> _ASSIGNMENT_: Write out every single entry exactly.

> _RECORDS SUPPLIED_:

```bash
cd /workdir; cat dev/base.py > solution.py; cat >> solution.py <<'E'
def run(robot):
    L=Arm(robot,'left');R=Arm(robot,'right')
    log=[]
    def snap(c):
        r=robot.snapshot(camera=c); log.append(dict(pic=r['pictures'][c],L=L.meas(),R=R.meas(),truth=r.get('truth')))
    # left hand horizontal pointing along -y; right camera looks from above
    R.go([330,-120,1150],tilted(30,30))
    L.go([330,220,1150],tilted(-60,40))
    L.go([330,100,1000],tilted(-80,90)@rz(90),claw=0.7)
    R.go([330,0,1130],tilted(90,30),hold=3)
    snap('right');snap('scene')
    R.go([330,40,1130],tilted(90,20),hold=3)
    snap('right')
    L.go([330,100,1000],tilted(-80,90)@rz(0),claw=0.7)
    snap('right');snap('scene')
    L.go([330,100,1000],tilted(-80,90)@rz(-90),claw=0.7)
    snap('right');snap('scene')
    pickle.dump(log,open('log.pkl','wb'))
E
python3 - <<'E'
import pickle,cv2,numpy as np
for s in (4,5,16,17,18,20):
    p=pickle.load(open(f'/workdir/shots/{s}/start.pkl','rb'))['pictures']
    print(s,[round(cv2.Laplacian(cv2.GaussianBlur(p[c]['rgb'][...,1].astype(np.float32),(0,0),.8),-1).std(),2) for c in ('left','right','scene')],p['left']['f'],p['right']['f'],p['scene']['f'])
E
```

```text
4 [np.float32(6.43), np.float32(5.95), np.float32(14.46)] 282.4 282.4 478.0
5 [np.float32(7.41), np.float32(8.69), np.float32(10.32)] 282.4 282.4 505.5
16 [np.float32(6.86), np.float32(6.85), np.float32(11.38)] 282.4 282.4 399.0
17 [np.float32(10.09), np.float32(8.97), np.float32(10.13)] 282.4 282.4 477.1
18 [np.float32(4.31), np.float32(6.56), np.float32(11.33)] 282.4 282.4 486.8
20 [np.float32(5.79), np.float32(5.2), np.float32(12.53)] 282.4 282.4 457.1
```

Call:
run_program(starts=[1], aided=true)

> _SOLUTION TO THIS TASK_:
```bash
cd /workdir; cat dev/base.py > solution.py; cat >> solution.py <<'E'
def run(robot):
    L=Arm(robot,'left');R=Arm(robot,'right')
    log=[]
    def snap(c):
        r=robot.snapshot(camera=c); log.append(dict(pic=r['pictures'][c],L=L.meas(),R=R.meas(),truth=r.get('truth')))
    # left hand horizontal pointing along -y; right camera looks from above
    R.go([330,-120,1150],tilted(30,30))
    L.go([330,220,1150],tilted(-60,40))
    L.go([330,100,1000],tilted(-80,90)@rz(90),claw=0.7)
    R.go([330,0,1130],tilted(90,30),hold=3)
    snap('right');snap('scene')
    R.go([330,40,1130],tilted(90,20),hold=3)
    snap('right')
    L.go([330,100,1000],tilted(-80,90)@rz(0),claw=0.7)
    snap('right');snap('scene')
    L.go([330,100,1000],tilted(-80,90)@rz(-90),claw=0.7)
    snap('right');snap('scene')
    pickle.dump(log,open('log.pkl','wb'))
E
python3 - <<'E'
import pickle,cv2,numpy as np
for s in (4,5,16,17,18,20):
    p=pickle.load(open(f'/workdir/shots/{s}/start.pkl','rb'))['pictures']
    print(s,[round(cv2.Laplacian(cv2.GaussianBlur(p[c]['rgb'][...,1].astype(np.float32),(0,0),.8),-1).std(),2) for c in ('left','right','scene')],p['left']['f'],p['right']['f'],p['scene']['f'])
E
```

```text
4 [np.float32(6.43), np.float32(5.95), np.float32(14.46)] 282.4 282.4 478.0
5 [np.float32(7.41), np.float32(8.69), np.float32(10.32)] 282.4 282.4 505.5
16 [np.float32(6.86), np.float32(6.85), np.float32(11.38)] 282.4 282.4 399.0
17 [np.float32(10.09), np.float32(8.97), np.float32(10.13)] 282.4 282.4 477.1
18 [np.float32(4.31), np.float32(6.56), np.float32(11.33)] 282.4 282.4 486.8
20 [np.float32(5.79), np.float32(5.2), np.float32(12.53)] 282.4 282.4 457.1
```

Call:
run_program(starts=[1], aided=true)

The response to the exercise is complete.